He slid the bolt into place. Leaving on the light, he took off his shirt and shoes and lay down on the cool cotton sheets spread in his honor. Unable to read the yellowed newspaper that lay on the table, he stared patiently at the overhead vents as if hoping to ascertain whether the air he was breathing was real or imaginary. The deep silence around him was broken only by the gurgle of the hotel’s water system.

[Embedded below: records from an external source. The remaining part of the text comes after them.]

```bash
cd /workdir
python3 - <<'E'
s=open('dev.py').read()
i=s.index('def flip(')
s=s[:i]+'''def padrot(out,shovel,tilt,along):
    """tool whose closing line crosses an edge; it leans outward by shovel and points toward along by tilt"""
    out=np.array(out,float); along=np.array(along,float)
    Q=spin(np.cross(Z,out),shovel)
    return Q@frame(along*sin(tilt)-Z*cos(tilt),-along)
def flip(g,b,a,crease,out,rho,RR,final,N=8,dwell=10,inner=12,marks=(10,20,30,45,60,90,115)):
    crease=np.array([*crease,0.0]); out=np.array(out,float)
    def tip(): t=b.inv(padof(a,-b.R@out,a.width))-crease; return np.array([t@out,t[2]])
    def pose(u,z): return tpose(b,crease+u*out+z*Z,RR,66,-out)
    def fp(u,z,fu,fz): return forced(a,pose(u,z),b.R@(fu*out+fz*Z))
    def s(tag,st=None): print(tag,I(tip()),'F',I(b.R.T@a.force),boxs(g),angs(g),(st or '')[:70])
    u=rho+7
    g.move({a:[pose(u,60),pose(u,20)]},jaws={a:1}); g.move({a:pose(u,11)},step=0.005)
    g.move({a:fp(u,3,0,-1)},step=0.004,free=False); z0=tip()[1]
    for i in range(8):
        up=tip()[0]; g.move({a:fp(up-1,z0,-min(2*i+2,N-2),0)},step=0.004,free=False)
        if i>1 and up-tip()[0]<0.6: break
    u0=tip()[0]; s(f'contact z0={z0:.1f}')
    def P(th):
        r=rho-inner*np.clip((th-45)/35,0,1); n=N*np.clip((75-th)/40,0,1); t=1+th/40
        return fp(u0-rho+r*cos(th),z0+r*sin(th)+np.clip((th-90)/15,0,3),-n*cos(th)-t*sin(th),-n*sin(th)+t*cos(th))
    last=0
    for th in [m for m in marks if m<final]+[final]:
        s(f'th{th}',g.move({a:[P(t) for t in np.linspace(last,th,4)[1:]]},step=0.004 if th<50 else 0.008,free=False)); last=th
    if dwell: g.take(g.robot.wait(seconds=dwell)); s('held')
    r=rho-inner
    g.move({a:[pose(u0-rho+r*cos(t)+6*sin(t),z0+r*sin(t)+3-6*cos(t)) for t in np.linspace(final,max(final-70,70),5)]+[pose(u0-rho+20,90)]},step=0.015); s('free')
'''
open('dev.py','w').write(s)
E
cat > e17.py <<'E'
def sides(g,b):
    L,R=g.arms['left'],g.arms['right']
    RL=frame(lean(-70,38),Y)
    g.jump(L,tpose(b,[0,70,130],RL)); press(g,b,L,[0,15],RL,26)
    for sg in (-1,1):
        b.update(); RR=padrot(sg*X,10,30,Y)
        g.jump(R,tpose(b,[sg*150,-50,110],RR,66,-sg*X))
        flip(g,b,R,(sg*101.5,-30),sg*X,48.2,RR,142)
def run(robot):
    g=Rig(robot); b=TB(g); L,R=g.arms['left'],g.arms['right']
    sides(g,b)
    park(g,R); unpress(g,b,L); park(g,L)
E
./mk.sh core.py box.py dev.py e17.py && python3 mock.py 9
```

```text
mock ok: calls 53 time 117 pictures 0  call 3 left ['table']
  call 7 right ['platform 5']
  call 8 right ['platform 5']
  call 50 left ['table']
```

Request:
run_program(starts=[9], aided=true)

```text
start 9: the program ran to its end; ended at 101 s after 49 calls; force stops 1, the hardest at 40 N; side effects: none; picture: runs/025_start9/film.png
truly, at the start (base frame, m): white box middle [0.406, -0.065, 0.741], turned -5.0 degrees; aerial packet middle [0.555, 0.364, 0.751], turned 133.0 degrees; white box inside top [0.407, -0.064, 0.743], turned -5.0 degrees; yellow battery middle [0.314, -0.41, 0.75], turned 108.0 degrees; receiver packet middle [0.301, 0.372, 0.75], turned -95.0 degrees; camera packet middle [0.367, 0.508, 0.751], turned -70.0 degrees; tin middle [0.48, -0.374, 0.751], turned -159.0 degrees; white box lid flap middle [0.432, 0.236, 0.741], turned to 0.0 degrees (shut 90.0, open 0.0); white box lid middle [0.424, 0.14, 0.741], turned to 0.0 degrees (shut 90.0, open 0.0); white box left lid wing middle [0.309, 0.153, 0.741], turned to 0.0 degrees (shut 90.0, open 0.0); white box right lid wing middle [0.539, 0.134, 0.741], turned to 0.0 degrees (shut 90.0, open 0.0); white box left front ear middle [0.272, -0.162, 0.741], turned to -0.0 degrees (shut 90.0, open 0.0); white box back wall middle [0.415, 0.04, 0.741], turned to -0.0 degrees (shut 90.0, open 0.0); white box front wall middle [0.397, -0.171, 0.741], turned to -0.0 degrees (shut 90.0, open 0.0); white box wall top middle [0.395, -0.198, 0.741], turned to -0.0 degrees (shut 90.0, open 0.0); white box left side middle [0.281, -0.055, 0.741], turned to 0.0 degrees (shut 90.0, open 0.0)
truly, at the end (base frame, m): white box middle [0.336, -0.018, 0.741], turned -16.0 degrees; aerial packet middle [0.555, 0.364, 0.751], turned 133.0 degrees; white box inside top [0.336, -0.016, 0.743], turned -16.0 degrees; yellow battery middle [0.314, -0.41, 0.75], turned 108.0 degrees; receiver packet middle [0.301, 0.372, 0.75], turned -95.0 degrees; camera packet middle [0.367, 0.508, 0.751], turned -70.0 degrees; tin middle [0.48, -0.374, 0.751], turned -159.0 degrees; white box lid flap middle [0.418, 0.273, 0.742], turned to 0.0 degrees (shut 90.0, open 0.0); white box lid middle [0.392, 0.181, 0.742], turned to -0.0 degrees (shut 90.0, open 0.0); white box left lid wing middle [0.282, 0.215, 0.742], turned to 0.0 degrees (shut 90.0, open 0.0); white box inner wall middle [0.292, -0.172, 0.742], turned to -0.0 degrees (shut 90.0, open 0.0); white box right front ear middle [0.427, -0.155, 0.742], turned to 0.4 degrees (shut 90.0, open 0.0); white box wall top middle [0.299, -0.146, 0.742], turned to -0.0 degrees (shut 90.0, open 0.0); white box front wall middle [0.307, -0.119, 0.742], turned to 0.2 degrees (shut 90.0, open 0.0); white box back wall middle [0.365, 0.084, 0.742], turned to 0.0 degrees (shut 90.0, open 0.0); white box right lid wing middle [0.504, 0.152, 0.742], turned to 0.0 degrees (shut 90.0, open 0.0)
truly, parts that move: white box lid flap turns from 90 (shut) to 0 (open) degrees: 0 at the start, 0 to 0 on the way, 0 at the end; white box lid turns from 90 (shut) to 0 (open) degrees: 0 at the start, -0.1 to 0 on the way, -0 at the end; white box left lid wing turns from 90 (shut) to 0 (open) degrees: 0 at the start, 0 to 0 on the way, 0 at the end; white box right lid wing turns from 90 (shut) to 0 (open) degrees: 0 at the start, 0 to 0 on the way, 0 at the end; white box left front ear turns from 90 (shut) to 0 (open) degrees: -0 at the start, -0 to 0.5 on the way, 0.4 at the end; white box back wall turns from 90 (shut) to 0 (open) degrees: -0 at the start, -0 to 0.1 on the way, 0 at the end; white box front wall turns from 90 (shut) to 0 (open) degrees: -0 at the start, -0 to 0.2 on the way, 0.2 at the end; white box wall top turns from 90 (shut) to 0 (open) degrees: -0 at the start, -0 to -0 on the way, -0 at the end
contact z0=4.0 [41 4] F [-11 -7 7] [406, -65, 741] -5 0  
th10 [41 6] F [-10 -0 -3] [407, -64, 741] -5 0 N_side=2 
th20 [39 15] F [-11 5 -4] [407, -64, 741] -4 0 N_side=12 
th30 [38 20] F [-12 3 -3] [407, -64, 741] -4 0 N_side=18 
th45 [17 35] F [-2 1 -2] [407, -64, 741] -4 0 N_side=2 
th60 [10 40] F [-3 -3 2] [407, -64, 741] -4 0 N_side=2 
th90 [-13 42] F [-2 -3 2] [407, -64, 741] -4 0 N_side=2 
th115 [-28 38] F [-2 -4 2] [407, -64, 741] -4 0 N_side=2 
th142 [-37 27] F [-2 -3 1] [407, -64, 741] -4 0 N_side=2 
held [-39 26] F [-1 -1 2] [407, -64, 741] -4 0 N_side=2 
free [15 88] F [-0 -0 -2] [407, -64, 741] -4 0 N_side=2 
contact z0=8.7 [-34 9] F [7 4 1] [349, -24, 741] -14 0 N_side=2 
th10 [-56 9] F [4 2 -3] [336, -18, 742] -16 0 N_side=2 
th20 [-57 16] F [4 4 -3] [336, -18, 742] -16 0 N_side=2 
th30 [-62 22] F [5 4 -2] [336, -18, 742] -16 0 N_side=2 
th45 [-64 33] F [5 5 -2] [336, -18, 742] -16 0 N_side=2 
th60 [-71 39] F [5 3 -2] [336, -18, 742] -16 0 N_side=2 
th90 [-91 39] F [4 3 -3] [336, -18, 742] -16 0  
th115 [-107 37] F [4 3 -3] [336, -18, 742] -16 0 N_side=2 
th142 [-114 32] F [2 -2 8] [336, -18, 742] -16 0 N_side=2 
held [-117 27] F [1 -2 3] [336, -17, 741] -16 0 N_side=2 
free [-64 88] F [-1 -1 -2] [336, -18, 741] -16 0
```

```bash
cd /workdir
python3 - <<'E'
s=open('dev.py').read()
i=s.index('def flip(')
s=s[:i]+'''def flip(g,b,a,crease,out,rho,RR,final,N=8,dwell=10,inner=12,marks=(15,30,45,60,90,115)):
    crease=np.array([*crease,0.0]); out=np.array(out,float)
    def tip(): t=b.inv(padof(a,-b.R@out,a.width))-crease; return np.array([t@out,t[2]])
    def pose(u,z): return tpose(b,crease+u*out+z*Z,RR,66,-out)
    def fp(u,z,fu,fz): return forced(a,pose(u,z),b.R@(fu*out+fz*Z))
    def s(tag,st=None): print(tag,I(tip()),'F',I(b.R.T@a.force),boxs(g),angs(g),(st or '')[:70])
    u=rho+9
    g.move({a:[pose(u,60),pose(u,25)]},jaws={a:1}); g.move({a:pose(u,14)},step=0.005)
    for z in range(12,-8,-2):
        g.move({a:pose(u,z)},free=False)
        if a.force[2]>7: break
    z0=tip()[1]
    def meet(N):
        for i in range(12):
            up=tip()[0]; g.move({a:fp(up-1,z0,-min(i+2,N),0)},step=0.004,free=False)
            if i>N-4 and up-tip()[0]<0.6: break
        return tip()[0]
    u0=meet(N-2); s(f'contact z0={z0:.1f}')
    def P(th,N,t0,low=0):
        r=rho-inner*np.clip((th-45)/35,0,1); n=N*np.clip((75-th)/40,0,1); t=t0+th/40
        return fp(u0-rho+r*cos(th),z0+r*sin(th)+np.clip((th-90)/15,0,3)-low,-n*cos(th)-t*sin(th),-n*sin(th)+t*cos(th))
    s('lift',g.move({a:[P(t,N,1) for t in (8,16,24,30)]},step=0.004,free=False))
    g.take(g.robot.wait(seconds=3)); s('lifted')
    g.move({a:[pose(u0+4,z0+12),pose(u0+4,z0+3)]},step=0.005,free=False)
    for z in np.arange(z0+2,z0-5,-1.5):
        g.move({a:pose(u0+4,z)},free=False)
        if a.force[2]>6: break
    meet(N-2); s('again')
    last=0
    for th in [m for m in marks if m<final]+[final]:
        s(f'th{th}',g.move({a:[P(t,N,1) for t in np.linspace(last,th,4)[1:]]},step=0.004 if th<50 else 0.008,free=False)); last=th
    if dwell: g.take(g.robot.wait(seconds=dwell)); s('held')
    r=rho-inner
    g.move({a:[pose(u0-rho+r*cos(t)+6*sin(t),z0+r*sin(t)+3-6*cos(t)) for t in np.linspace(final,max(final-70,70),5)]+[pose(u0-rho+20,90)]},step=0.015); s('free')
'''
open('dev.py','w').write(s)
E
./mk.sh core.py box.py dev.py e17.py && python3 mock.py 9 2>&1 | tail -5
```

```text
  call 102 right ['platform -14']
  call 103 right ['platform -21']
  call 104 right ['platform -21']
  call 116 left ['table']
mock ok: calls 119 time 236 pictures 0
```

Despite his concern that his abandoned and anxious wife might swallow her pride and find a pretext to phone his old mentor, with whom he was supposed to be staying, he had refused to send her a reassuring signal. And in any case, an expert on the criminal mind like her could easily have guessed that his erratic behavior since Hendel’s death was likely to lead him for a third obsessive time to where stubborn love had chained their son.
He pulled off his pants and slipped on the pajamas he had brought, leaving them unbuttoned. All I need is a few hours of sleep to get my strength back, he thought, and I’ll be off. Convinced he could fall asleep with the light on, he lay with his back to the door and his face to the wall, on which hung two old still lifes of sunflowers and a faded photograph of a young man — no, a woman — standing in shorts by the gazebo. Even his unaided eyes could see that the pointy features, cropped head, long, bony legs, and slight stoop belonged to a much younger Tehila. Beside her stood an elderly man in a dark suit and tie. The avuncular arm he had put around her conveyed that he was a friend or relation — perhaps even the accountant, who had hung the photo to look at himself while he tinkered with the books.
After a while, unable to fall asleep with the lamp on, Rivlin switched it off. He was now, together with the desk and the files on the walls, in near total darkness. Only a vague radiance shone through the vents, from which came a light, monotonous buzz. Though at first he found this bothersome, it soon made him shut his eyes and ground down his wakefulness.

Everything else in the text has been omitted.